身体を傾けながら、前との距離をさらに詰める。
外から来る気配。
後ろからも何人かが動き始めた。
当然だ。
私が動いた。
ならばここを勝負どころと見る。そうでなければ間に合わない。
けれど、ここから私と同じだけ脚を使える者が何人いるか。
前を見る。
隊列が直線へ向く。
逃げていたショウナンラノビアとブーケフレグランスの間に視界が開いた。
その外側に1人分。十分だ。
そこへ身体を滑り込ませる。
一歩。二歩。
脚へ力を伝える。
捉えた。
横へ並び、そして、そのまま前へ出る。
思っていたよりも、ずっと楽だ。
まだ全力ではない。それなのに前の2人が後ろへ流れていく。
まもなく400のハロン棒が視界に入る。残り450mほど。
先頭に出る。
スタンドが正面に見え、歓声が大きくなる。
いつもの光景だ。
ここから。
前へ出て、速度を上げて。
追ってくる者に必要なだけの差をつける。
何度も繰り返してきた。
今回も変わらない。
そう思ったところで、右後方に影。
誰かと見るまでもない。
脚音で分かる。気配で感じる。
滑らかに、それでいて力強い踏み込み。
そもそも私を捉えうる者など、この場に1人しか居ない。
ウオッカ。
やはり来たか。
4コーナーでは私の後ろにいたはずだ。
そこから、前の集団が開いた外側へ出したらしい。
やはり誰も掣肘できなかったか。
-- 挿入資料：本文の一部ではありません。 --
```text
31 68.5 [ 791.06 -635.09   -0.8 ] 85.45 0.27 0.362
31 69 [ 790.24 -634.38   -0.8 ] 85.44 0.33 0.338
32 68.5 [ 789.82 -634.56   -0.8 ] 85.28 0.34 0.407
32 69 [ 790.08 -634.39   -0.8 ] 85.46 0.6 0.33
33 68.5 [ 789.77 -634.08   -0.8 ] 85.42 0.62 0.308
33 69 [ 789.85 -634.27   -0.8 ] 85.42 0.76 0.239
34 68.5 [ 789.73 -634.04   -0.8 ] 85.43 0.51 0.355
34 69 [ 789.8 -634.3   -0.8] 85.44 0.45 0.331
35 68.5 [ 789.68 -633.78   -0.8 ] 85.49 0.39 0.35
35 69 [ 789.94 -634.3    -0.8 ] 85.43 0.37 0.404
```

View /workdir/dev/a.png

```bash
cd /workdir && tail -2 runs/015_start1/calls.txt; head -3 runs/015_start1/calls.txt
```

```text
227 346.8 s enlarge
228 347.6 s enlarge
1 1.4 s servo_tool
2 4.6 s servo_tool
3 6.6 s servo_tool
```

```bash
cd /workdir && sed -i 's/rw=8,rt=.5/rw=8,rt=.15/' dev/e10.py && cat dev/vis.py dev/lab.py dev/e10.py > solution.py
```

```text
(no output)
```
まあ当然だ。
振り返らない。その必要はない。
来るとすれば彼女であることなど、最初から分かりきっていた。
残り400。
さあここからだ。
息を一つ吐き、脚を切り替える。
高い速度へ乗せ、そのまま落とさず運び続ける。私の最も得意な走りへ。
体が前に出る。
まだ内側で粘っていたショウナンラノビアの姿が視界から消えた。
これでいい。
私は私の100点を出す。
そのうえで、先にゴールすればいいのだ。